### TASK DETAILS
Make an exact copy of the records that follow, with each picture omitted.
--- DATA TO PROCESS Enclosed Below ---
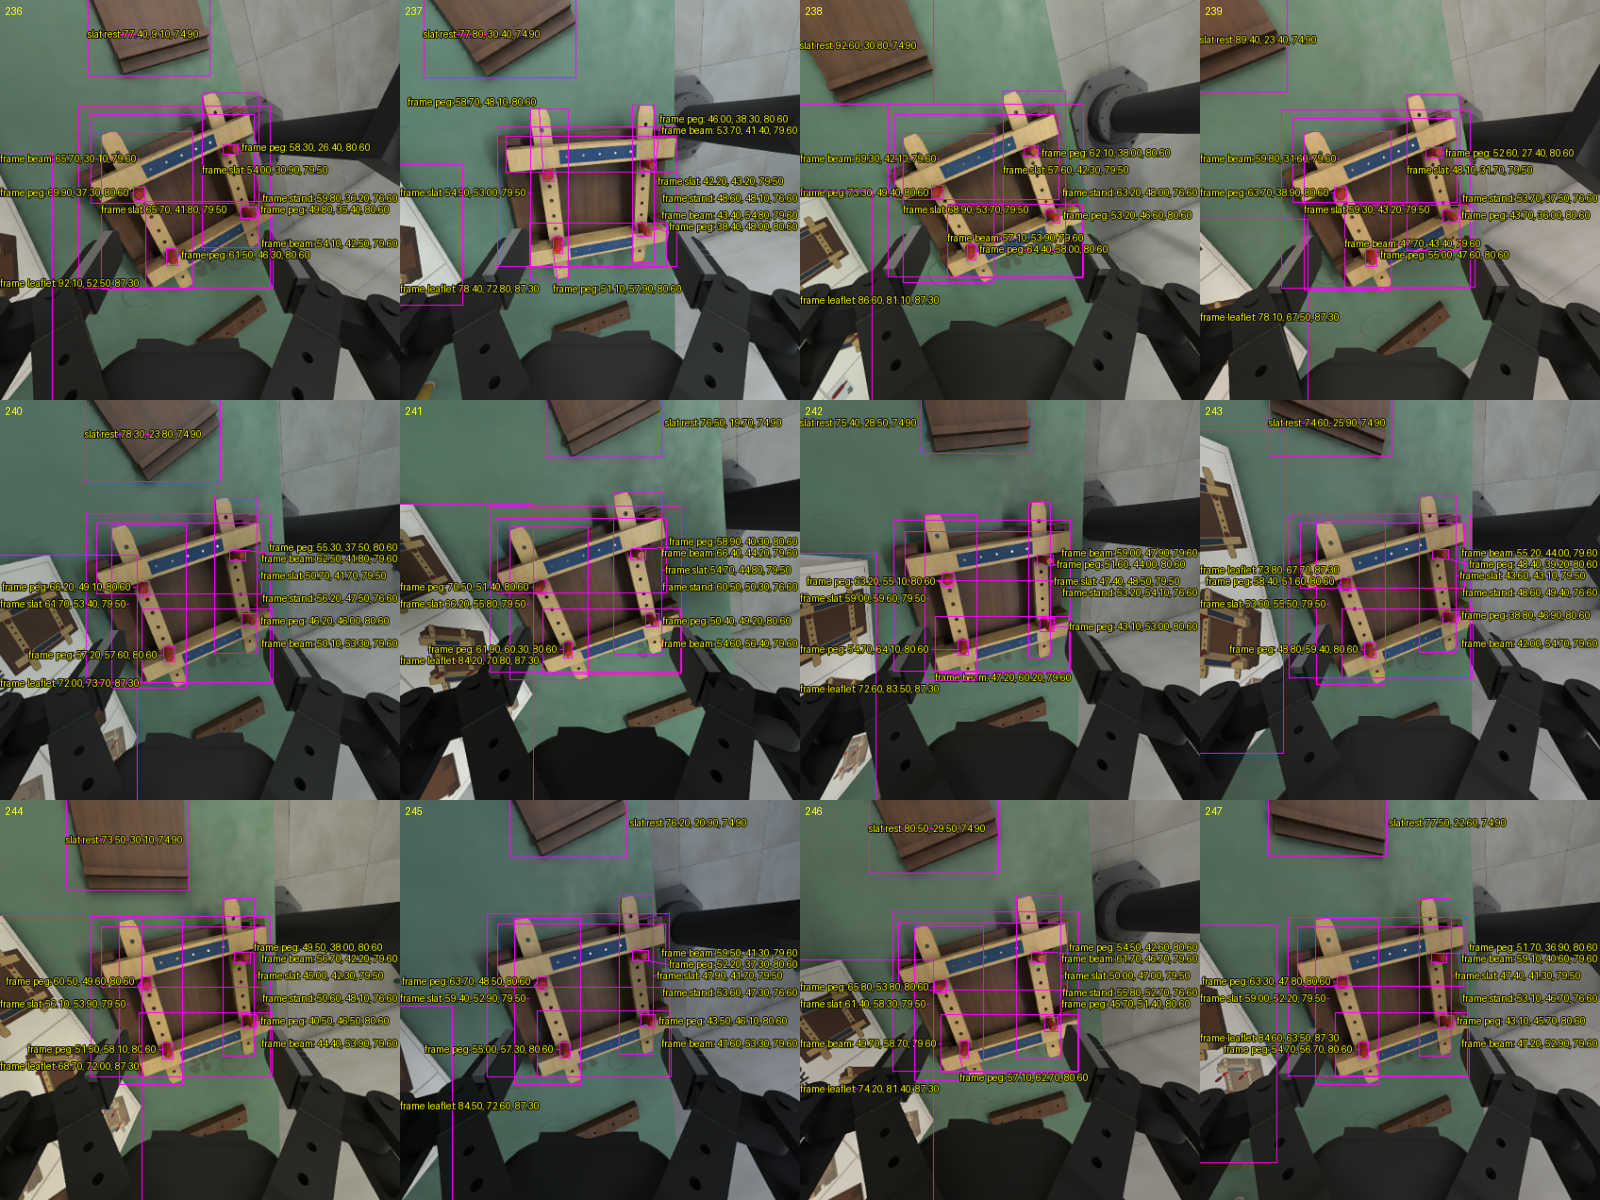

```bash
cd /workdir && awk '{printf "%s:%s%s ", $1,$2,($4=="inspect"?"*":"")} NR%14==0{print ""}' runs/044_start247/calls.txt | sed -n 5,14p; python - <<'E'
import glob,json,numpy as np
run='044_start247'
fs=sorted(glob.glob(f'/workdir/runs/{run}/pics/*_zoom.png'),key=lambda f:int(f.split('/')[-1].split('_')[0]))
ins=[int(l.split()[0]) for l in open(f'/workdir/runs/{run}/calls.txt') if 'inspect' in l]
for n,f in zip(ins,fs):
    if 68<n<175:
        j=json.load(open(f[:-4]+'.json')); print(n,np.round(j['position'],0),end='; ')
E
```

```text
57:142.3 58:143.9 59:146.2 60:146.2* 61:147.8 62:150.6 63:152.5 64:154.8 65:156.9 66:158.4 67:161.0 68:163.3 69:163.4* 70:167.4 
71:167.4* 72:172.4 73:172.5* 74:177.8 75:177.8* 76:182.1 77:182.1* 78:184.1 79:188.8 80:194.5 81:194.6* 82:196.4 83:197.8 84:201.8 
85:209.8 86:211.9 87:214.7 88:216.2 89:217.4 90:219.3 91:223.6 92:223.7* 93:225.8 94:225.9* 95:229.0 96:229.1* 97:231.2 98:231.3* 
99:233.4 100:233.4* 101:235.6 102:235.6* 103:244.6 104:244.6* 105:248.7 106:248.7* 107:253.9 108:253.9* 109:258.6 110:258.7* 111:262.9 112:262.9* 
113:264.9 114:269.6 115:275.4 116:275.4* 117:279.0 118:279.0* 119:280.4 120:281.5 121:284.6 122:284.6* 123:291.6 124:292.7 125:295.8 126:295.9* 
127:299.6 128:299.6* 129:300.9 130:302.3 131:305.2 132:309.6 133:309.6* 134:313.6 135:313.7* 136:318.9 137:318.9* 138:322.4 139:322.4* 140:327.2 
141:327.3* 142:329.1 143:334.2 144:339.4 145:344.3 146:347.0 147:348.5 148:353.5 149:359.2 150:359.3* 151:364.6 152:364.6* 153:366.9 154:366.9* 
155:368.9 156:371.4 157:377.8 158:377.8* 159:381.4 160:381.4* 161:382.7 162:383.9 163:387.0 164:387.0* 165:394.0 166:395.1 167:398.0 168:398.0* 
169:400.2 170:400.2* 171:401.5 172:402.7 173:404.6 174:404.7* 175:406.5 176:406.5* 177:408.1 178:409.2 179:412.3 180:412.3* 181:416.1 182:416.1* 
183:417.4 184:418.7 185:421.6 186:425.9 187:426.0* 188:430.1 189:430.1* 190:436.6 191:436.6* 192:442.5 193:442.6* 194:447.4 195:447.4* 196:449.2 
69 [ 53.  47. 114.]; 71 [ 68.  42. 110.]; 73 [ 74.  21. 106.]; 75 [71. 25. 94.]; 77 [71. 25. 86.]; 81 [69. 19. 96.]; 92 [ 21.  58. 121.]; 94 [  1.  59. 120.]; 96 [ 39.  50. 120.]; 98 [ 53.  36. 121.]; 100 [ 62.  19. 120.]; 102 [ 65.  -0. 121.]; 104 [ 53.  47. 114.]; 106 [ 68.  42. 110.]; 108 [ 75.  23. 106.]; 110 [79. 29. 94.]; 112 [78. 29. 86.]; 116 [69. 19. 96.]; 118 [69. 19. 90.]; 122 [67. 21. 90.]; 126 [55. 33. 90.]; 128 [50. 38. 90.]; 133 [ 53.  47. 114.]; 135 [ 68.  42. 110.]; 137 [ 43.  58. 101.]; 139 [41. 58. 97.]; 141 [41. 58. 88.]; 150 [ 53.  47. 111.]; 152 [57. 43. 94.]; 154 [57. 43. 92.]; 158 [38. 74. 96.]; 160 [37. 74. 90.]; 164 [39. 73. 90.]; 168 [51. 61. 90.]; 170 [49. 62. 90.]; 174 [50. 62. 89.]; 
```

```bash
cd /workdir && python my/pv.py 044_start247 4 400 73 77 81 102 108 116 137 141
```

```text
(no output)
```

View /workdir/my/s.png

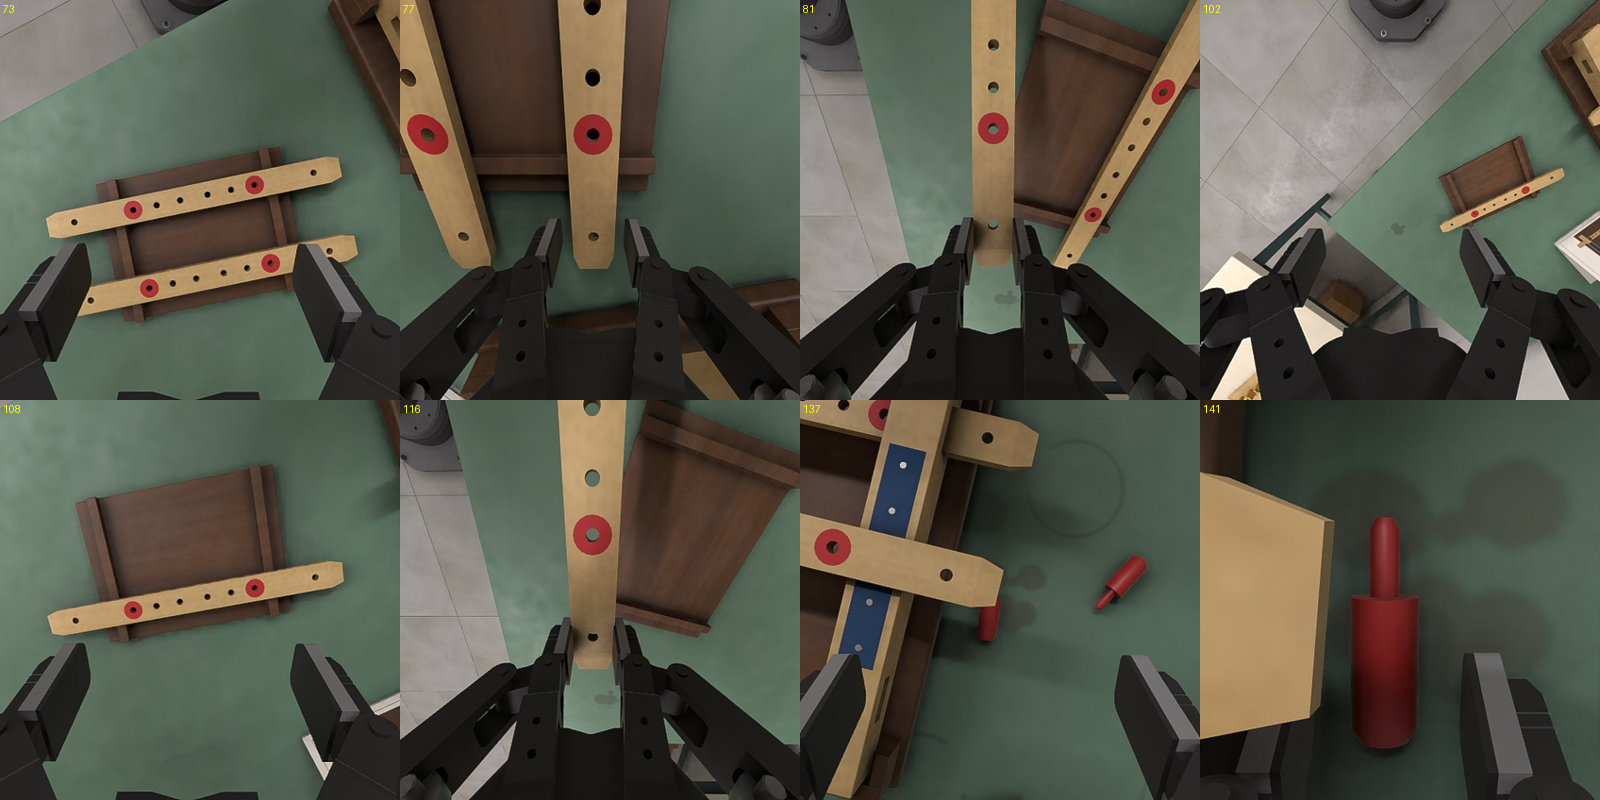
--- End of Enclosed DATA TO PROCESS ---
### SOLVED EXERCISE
```bash
cd /workdir && awk '{printf "%s:%s%s ", $1,$2,($4=="inspect"?"*":"")} NR%14==0{print ""}' runs/044_start247/calls.txt | sed -n 5,14p; python - <<'E'
import glob,json,numpy as np
run='044_start247'
fs=sorted(glob.glob(f'/workdir/runs/{run}/pics/*_zoom.png'),key=lambda f:int(f.split('/')[-1].split('_')[0]))
ins=[int(l.split()[0]) for l in open(f'/workdir/runs/{run}/calls.txt') if 'inspect' in l]
for n,f in zip(ins,fs):
    if 68<n<175:
        j=json.load(open(f[:-4]+'.json')); print(n,np.round(j['position'],0),end='; ')
E
```

```text
57:142.3 58:143.9 59:146.2 60:146.2* 61:147.8 62:150.6 63:152.5 64:154.8 65:156.9 66:158.4 67:161.0 68:163.3 69:163.4* 70:167.4 
71:167.4* 72:172.4 73:172.5* 74:177.8 75:177.8* 76:182.1 77:182.1* 78:184.1 79:188.8 80:194.5 81:194.6* 82:196.4 83:197.8 84:201.8 
85:209.8 86:211.9 87:214.7 88:216.2 89:217.4 90:219.3 91:223.6 92:223.7* 93:225.8 94:225.9* 95:229.0 96:229.1* 97:231.2 98:231.3* 
99:233.4 100:233.4* 101:235.6 102:235.6* 103:244.6 104:244.6* 105:248.7 106:248.7* 107:253.9 108:253.9* 109:258.6 110:258.7* 111:262.9 112:262.9* 
113:264.9 114:269.6 115:275.4 116:275.4* 117:279.0 118:279.0* 119:280.4 120:281.5 121:284.6 122:284.6* 123:291.6 124:292.7 125:295.8 126:295.9* 
127:299.6 128:299.6* 129:300.9 130:302.3 131:305.2 132:309.6 133:309.6* 134:313.6 135:313.7* 136:318.9 137:318.9* 138:322.4 139:322.4* 140:327.2 
141:327.3* 142:329.1 143:334.2 144:339.4 145:344.3 146:347.0 147:348.5 148:353.5 149:359.2 150:359.3* 151:364.6 152:364.6* 153:366.9 154:366.9* 
155:368.9 156:371.4 157:377.8 158:377.8* 159:381.4 160:381.4* 161:382.7 162:383.9 163:387.0 164:387.0* 165:394.0 166:395.1 167:398.0 168:398.0* 
169:400.2 170:400.2* 171:401.5 172:402.7 173:404.6 174:404.7* 175:406.5 176:406.5* 177:408.1 178:409.2 179:412.3 180:412.3* 181:416.1 182:416.1* 
183:417.4 184:418.7 185:421.6 186:425.9 187:426.0* 188:430.1 189:430.1* 190:436.6 191:436.6* 192:442.5 193:442.6* 194:447.4 195:447.4* 196:449.2 
69 [ 53.  47. 114.]; 71 [ 68.  42. 110.]; 73 [ 74.  21. 106.]; 75 [71. 25. 94.]; 77 [71. 25. 86.]; 81 [69. 19. 96.]; 92 [ 21.  58. 121.]; 94 [  1.  59. 120.]; 96 [ 39.  50. 120.]; 98 [ 53.  36. 121.]; 100 [ 62.  19. 120.]; 102 [ 65.  -0. 121.]; 104 [ 53.  47. 114.]; 106 [ 68.  42. 110.]; 108 [ 75.  23. 106.]; 110 [79. 29. 94.]; 112 [78. 29. 86.]; 116 [69. 19. 96.]; 118 [69. 19. 90.]; 122 [67. 21. 90.]; 126 [55. 33. 90.]; 128 [50. 38. 90.]; 133 [ 53.  47. 114.]; 135 [ 68.  42. 110.]; 137 [ 43.  58. 101.]; 139 [41. 58. 97.]; 141 [41. 58. 88.]; 150 [ 53.  47. 111.]; 152 [57. 43. 94.]; 154 [57. 43. 92.]; 158 [38. 74. 96.]; 160 [37. 74. 90.]; 164 [39. 73. 90.]; 168 [51. 61. 90.]; 170 [49. 62. 90.]; 174 [50. 62. 89.]; 
```

```bash
cd /workdir && python my/pv.py 044_start247 4 400 73 77 81 102 108 116 137 141
```

```text
(no output)
```

View /workdir/my/s.png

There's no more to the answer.